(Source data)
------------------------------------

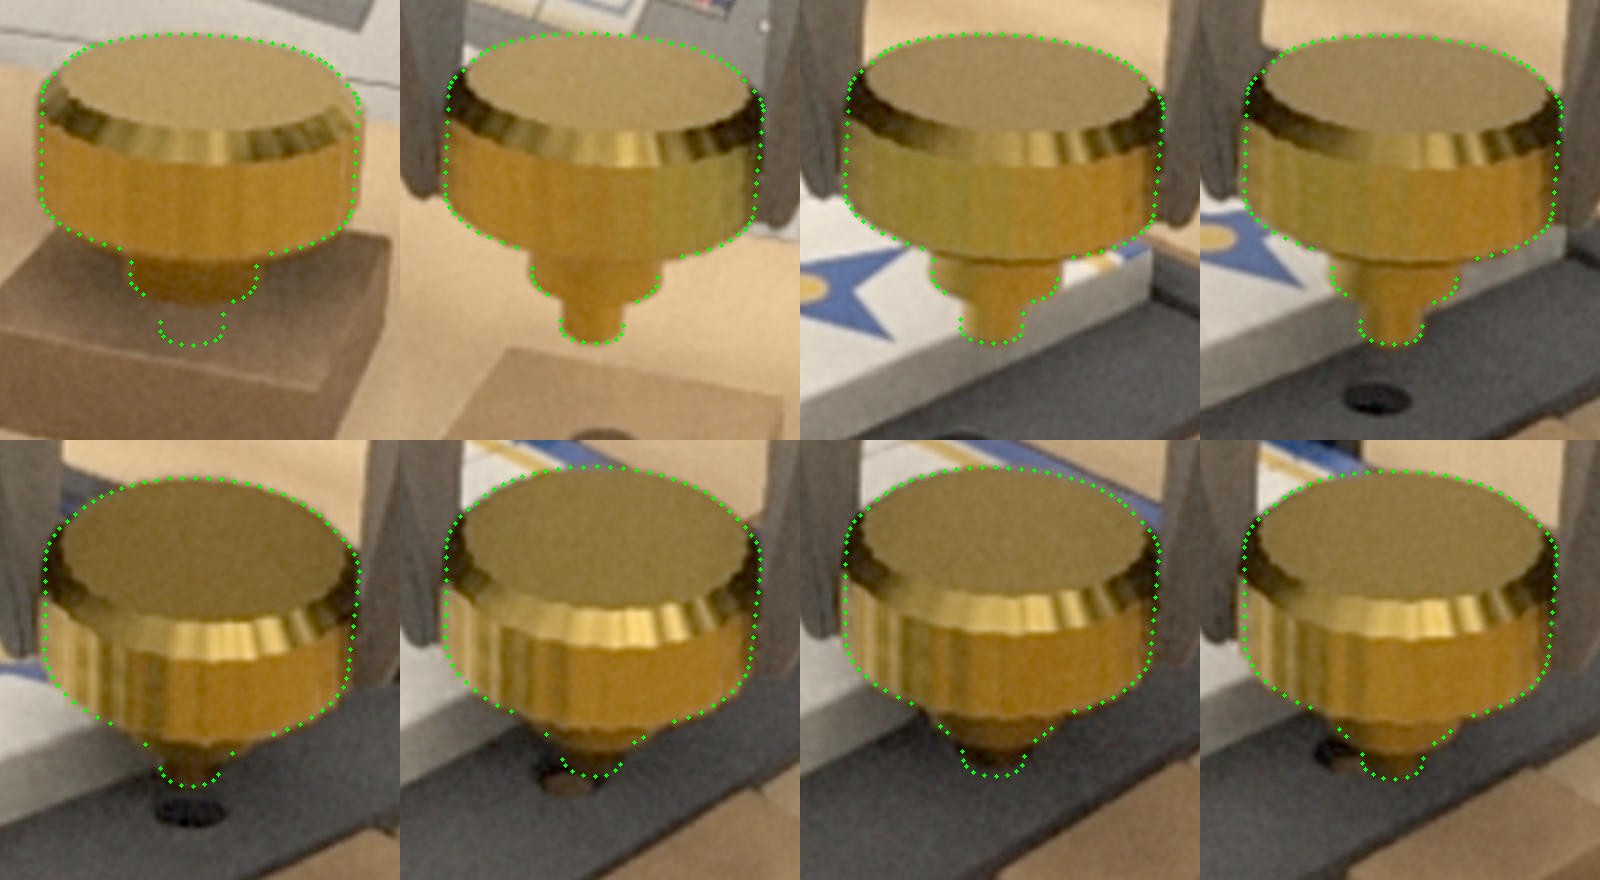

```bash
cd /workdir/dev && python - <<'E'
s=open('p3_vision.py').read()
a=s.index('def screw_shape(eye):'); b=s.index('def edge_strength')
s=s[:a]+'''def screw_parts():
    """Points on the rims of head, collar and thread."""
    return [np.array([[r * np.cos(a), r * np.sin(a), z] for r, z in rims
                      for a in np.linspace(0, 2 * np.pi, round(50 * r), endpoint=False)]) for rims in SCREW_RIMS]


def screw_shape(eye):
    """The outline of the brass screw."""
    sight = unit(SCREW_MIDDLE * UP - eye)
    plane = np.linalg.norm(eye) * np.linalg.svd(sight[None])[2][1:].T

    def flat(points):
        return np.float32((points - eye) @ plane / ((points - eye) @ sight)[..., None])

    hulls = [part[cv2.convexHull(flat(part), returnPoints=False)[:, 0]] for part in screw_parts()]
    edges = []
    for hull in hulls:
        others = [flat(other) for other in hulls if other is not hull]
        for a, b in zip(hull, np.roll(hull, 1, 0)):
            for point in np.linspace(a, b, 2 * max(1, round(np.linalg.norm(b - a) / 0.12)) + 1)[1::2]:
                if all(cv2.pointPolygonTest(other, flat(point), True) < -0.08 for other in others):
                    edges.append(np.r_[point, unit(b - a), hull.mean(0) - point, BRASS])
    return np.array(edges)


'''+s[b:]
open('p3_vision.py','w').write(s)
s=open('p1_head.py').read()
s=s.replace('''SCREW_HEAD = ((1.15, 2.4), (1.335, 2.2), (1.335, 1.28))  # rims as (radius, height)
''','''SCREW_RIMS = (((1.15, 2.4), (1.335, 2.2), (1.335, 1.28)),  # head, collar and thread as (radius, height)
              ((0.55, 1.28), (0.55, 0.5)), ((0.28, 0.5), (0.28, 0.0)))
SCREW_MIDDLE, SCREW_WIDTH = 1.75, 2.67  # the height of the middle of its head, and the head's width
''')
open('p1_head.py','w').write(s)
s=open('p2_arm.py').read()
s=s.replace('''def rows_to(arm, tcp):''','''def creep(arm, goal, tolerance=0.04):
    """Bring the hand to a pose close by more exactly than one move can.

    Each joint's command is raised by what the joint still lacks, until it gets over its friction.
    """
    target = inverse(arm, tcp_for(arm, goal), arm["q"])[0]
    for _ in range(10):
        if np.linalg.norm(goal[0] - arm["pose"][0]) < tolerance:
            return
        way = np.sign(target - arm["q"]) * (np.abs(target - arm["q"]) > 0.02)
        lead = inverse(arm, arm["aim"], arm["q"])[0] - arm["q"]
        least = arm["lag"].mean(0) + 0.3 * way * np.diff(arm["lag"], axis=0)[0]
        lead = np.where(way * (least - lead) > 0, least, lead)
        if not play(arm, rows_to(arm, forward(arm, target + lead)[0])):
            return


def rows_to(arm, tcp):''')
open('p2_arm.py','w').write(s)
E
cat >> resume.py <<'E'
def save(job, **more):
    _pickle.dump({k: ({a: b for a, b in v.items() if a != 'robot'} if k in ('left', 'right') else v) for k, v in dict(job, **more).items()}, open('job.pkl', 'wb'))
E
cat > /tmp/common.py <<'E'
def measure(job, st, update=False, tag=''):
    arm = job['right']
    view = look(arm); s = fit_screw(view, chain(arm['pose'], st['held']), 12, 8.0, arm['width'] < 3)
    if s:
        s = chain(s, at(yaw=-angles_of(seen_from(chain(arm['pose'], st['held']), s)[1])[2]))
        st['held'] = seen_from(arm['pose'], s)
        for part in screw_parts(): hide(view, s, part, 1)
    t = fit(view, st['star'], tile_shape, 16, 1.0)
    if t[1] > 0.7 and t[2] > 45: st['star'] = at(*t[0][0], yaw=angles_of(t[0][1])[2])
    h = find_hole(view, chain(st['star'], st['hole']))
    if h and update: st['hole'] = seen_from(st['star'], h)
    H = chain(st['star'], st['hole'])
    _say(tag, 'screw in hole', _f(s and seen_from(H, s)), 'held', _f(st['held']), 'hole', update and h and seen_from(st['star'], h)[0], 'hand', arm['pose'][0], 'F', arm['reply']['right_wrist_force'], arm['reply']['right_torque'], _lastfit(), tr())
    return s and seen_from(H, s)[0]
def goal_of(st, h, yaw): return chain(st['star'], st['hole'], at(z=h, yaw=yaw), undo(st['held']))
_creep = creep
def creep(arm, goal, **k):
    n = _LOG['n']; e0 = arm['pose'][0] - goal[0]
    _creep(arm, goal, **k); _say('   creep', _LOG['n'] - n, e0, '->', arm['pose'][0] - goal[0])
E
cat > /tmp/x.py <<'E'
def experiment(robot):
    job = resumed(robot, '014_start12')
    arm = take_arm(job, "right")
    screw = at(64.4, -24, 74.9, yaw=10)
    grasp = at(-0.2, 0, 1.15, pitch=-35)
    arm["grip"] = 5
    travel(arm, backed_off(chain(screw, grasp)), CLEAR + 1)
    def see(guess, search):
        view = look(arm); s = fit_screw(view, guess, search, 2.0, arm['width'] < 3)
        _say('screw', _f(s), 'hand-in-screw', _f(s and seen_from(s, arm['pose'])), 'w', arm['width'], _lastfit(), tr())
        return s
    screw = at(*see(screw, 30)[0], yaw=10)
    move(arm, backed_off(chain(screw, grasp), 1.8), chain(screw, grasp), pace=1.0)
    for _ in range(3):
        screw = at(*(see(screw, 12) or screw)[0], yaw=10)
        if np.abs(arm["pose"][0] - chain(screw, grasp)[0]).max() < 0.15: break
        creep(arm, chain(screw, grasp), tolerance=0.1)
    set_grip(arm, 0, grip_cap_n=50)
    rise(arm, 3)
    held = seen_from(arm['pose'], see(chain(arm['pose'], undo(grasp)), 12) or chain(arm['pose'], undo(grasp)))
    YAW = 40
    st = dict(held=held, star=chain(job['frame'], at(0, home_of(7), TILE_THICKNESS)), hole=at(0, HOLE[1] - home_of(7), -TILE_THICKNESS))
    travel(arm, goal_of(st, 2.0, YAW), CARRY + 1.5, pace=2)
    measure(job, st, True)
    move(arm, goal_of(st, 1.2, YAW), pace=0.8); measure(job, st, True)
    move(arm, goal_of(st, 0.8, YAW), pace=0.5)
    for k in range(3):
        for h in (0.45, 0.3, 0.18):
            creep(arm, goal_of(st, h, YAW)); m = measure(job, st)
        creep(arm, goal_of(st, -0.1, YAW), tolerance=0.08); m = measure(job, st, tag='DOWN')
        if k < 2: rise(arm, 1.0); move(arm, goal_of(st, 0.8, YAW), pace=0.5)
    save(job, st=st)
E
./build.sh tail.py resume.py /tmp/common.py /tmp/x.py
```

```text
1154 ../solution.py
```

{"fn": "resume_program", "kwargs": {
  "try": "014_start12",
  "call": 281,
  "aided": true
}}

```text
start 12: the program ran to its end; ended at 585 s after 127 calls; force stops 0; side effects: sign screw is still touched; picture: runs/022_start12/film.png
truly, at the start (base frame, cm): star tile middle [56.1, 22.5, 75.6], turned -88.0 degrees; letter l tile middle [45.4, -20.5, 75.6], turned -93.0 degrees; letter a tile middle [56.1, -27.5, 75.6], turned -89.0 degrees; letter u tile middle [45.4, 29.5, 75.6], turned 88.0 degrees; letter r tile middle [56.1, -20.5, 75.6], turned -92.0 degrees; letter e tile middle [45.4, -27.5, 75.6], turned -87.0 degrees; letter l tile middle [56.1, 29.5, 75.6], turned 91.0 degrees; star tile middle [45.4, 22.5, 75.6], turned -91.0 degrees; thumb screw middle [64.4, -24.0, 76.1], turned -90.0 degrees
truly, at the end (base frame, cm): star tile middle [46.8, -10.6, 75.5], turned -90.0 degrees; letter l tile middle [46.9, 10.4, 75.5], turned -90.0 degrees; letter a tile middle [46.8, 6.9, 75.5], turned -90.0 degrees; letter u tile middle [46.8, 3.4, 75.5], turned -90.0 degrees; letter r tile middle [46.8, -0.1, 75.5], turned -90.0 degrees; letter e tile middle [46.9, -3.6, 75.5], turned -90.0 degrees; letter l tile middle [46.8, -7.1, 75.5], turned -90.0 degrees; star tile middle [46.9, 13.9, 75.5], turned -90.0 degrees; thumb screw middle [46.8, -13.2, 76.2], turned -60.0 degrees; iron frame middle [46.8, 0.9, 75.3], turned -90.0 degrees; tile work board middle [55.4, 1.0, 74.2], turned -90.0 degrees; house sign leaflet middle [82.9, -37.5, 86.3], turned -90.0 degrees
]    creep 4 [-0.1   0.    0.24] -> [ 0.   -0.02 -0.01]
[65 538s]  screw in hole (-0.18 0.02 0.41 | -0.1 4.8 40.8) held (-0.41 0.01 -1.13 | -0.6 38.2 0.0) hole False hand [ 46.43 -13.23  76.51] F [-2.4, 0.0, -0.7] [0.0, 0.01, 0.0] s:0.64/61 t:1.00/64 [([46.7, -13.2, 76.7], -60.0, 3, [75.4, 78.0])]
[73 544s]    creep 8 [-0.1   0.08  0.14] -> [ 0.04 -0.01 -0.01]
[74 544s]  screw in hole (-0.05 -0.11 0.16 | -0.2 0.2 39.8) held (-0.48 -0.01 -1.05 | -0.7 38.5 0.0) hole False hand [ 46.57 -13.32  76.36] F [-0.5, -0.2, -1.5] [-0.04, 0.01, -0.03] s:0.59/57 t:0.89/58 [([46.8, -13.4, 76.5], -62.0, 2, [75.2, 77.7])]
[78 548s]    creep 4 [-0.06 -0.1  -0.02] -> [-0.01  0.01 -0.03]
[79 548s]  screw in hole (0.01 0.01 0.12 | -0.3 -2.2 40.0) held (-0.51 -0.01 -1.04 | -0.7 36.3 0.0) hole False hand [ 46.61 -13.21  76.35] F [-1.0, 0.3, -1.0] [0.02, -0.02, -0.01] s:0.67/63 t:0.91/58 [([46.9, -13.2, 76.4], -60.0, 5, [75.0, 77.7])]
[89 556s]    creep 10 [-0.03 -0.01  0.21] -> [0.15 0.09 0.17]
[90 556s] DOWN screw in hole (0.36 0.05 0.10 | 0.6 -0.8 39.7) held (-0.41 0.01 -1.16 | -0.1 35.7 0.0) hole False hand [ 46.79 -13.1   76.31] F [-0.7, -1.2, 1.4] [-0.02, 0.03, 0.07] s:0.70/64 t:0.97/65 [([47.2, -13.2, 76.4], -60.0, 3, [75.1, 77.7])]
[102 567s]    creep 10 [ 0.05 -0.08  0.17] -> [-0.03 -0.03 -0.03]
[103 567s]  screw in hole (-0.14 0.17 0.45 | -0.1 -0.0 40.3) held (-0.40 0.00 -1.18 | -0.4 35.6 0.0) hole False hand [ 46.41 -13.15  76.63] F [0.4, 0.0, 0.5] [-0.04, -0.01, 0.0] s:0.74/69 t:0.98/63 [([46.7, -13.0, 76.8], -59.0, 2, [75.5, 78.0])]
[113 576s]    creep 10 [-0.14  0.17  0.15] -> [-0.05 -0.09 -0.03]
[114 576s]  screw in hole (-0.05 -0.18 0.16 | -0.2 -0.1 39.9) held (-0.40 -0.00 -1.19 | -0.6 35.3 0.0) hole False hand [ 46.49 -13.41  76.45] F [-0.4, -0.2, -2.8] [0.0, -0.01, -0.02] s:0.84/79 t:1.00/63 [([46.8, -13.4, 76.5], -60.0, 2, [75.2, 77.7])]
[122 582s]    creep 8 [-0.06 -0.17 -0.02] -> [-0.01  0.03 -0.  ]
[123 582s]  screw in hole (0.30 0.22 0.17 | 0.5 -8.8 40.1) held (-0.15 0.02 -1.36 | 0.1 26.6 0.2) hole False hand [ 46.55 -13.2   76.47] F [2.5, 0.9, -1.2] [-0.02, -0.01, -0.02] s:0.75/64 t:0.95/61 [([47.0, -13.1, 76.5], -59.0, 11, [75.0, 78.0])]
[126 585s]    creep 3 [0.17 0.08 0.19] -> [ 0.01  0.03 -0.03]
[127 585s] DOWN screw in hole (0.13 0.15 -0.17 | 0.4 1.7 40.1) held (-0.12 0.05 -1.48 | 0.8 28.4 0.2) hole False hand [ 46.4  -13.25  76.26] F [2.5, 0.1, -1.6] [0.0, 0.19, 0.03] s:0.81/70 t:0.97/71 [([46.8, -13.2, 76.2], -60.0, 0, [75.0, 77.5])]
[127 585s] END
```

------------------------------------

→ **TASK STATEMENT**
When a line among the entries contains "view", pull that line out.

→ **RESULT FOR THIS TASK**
    view = look(arm); s = fit_screw(view, chain(arm['pose'], st['held']), 12, 8.0, arm['width'] < 3)
        for part in screw_parts(): hide(view, s, part, 1)
    t = fit(view, st['star'], tile_shape, 16, 1.0)
    h = find_hole(view, chain(st['star'], st['hole']))
        view = look(arm); s = fit_screw(view, guess, search, 2.0, arm['width'] < 3)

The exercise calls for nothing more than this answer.